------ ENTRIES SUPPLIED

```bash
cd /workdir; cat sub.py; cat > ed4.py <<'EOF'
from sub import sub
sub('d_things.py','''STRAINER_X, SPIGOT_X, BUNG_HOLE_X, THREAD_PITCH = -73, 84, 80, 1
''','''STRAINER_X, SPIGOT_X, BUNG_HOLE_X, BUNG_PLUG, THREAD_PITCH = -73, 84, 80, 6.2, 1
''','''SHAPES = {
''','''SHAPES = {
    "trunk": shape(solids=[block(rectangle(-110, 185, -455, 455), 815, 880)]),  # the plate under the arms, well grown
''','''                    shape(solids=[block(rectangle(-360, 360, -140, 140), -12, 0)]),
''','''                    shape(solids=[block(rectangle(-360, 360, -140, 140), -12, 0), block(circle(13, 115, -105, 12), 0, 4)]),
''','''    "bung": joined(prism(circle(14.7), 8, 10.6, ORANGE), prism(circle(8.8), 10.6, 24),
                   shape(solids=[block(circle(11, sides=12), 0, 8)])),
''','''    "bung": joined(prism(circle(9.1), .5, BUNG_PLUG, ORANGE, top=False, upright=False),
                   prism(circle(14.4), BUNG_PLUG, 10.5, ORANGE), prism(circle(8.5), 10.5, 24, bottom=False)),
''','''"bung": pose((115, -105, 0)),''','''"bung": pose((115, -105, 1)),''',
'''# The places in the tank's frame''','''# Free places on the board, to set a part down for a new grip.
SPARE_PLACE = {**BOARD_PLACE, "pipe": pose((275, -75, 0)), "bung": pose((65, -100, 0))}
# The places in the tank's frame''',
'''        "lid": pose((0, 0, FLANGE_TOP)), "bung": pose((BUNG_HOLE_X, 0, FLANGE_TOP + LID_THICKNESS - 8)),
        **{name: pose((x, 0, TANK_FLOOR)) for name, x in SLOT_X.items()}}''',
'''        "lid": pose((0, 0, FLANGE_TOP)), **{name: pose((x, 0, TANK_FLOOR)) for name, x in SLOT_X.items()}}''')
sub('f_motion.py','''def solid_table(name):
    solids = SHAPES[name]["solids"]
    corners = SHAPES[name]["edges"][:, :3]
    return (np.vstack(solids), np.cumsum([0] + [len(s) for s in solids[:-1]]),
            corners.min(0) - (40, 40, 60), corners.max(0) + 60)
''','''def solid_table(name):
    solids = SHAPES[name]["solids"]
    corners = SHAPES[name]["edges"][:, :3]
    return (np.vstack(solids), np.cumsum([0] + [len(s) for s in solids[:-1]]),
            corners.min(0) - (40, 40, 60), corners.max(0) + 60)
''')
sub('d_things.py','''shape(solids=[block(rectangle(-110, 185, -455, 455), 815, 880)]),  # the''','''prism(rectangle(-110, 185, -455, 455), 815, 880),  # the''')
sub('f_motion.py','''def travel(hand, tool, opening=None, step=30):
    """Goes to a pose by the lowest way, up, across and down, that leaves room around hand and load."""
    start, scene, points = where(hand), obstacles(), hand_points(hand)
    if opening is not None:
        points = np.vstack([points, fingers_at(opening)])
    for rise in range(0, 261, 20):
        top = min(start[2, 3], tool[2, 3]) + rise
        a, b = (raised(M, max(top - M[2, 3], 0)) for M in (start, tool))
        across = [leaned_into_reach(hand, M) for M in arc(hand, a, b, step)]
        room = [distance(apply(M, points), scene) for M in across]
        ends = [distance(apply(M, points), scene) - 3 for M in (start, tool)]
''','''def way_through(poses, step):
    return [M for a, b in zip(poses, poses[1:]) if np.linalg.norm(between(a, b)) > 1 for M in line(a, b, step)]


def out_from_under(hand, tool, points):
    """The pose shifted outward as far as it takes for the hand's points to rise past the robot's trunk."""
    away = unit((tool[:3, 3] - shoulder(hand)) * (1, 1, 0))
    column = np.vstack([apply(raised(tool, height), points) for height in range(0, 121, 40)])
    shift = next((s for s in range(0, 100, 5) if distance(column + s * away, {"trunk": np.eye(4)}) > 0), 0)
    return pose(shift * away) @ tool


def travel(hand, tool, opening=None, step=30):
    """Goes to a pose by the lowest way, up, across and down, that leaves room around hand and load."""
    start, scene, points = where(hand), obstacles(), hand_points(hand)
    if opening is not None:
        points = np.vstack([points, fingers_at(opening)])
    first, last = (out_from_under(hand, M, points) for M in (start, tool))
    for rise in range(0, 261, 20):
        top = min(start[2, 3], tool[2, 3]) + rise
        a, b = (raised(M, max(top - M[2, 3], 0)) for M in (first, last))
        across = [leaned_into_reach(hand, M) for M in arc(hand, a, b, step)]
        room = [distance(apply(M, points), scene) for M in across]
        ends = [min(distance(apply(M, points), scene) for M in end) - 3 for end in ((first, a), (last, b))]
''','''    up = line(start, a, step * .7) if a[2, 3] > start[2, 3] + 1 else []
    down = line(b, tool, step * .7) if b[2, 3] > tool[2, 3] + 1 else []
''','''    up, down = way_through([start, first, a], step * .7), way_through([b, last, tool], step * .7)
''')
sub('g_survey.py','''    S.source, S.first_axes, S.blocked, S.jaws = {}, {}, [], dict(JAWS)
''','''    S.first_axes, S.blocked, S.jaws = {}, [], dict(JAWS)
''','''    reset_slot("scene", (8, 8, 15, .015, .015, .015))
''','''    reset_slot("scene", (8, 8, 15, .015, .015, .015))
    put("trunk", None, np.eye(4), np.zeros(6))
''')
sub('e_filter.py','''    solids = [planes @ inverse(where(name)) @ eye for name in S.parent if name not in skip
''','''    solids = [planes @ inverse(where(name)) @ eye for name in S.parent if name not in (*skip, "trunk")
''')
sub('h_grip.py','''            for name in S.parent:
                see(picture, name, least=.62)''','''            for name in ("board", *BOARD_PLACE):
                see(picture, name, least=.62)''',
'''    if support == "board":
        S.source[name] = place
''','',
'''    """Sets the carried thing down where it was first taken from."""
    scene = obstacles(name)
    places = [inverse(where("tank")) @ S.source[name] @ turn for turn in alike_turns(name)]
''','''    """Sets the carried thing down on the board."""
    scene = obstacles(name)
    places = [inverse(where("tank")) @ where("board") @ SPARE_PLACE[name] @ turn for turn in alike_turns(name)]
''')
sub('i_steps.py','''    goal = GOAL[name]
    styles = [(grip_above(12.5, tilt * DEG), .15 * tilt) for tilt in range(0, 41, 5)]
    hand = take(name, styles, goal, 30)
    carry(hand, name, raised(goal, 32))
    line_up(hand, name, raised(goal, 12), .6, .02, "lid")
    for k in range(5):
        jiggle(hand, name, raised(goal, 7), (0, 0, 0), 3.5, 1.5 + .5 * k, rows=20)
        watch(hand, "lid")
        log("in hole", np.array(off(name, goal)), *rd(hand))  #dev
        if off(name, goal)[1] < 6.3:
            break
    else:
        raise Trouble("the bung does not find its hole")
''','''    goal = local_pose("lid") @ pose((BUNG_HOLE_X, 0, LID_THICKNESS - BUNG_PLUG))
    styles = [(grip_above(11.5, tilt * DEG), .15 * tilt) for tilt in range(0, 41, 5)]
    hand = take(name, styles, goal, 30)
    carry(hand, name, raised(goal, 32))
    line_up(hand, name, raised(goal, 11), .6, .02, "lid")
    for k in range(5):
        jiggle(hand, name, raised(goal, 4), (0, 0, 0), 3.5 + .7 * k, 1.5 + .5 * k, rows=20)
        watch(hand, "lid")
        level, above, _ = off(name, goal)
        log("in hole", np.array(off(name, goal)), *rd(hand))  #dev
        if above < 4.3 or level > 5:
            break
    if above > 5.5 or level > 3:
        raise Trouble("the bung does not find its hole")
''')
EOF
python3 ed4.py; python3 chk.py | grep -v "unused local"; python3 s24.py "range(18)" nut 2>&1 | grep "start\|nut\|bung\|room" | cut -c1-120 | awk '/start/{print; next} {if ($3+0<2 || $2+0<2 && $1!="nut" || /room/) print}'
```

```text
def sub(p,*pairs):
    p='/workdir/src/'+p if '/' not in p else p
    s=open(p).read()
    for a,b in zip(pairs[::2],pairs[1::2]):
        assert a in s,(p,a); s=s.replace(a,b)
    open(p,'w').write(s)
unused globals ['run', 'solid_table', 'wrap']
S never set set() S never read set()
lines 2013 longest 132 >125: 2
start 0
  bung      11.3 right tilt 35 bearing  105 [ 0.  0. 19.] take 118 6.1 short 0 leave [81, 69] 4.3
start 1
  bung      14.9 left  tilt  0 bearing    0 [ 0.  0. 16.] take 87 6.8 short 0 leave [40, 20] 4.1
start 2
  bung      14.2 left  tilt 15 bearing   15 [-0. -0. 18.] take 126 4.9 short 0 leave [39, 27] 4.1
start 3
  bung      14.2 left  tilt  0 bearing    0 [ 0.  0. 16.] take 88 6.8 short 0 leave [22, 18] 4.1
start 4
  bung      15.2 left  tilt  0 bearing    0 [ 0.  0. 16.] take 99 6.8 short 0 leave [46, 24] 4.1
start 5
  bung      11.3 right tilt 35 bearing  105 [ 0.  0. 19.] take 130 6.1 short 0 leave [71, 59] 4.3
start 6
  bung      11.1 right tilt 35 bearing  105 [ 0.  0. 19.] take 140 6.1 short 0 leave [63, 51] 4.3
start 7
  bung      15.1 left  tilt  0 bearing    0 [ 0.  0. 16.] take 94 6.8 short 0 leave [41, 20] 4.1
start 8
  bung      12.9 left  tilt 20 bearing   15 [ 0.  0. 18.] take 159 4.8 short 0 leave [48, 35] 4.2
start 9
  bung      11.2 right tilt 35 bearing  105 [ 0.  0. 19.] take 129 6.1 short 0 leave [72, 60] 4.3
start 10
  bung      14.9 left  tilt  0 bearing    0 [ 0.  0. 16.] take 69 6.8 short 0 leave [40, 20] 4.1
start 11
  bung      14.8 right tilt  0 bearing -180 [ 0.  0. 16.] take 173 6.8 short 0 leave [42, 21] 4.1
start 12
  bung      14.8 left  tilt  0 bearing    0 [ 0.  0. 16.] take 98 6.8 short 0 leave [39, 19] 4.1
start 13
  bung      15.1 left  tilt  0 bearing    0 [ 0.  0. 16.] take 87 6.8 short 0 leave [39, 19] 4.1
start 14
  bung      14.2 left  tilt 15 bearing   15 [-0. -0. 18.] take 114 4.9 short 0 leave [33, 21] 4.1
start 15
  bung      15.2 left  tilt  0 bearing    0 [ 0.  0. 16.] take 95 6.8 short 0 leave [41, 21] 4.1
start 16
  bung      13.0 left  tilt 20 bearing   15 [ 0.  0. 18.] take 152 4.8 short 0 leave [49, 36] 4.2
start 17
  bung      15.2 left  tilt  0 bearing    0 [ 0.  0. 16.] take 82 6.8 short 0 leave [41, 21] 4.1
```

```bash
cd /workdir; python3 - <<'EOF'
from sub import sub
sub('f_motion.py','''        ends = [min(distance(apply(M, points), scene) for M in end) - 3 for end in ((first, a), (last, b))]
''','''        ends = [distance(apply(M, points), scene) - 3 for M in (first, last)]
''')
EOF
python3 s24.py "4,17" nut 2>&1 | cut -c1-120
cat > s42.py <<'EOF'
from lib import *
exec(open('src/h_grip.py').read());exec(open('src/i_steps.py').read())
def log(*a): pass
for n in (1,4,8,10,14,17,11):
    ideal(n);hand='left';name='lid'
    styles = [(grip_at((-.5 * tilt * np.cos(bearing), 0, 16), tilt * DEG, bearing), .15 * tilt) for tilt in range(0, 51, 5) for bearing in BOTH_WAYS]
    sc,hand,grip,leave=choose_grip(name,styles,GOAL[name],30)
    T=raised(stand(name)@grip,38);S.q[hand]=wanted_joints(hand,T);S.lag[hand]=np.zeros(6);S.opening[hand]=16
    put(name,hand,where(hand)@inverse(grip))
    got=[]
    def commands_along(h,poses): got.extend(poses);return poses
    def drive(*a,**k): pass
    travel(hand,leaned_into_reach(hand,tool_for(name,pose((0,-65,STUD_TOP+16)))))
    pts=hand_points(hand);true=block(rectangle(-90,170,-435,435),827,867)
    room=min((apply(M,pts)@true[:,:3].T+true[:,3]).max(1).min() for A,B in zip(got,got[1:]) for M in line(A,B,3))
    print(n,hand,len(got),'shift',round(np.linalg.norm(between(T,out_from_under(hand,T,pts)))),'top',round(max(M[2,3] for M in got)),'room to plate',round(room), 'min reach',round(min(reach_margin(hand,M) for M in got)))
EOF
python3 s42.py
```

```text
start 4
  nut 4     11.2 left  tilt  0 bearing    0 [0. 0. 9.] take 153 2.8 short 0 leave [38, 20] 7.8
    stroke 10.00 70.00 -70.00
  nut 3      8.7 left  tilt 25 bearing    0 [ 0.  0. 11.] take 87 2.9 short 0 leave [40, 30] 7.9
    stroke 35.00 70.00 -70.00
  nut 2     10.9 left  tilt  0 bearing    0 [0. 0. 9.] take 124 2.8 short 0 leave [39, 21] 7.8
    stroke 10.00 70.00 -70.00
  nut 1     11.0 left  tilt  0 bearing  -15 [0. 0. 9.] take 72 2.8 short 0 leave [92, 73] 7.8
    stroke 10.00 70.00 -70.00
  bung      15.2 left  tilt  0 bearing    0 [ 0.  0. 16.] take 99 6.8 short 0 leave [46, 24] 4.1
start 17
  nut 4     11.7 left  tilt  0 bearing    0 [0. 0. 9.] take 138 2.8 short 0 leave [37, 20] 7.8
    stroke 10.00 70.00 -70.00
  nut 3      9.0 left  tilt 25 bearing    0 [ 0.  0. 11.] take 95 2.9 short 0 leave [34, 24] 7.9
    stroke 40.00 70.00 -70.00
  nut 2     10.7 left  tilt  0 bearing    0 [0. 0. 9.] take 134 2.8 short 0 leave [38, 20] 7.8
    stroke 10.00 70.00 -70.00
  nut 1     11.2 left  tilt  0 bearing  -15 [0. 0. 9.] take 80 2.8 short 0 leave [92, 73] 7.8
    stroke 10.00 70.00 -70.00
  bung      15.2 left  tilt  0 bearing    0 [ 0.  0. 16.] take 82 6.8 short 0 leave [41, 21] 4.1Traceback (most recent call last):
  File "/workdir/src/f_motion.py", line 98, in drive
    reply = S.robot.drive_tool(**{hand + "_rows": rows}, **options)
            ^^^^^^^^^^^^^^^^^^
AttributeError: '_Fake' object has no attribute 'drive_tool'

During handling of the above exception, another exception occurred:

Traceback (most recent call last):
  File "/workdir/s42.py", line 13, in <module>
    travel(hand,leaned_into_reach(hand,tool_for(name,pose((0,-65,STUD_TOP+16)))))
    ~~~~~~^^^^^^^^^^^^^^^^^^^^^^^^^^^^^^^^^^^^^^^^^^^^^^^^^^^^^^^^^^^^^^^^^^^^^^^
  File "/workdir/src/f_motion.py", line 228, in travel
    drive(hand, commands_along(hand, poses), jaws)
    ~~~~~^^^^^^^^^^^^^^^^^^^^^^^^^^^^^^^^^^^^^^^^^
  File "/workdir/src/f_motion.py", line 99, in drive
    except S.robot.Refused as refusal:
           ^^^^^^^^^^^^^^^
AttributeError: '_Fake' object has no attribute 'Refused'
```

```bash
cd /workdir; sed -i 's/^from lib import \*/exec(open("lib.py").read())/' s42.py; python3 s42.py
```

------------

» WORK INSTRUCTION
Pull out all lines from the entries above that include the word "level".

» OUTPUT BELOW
        level, above, _ = off(name, goal)
        if above < 4.3 or level > 5:
    if above > 5.5 or level > 3:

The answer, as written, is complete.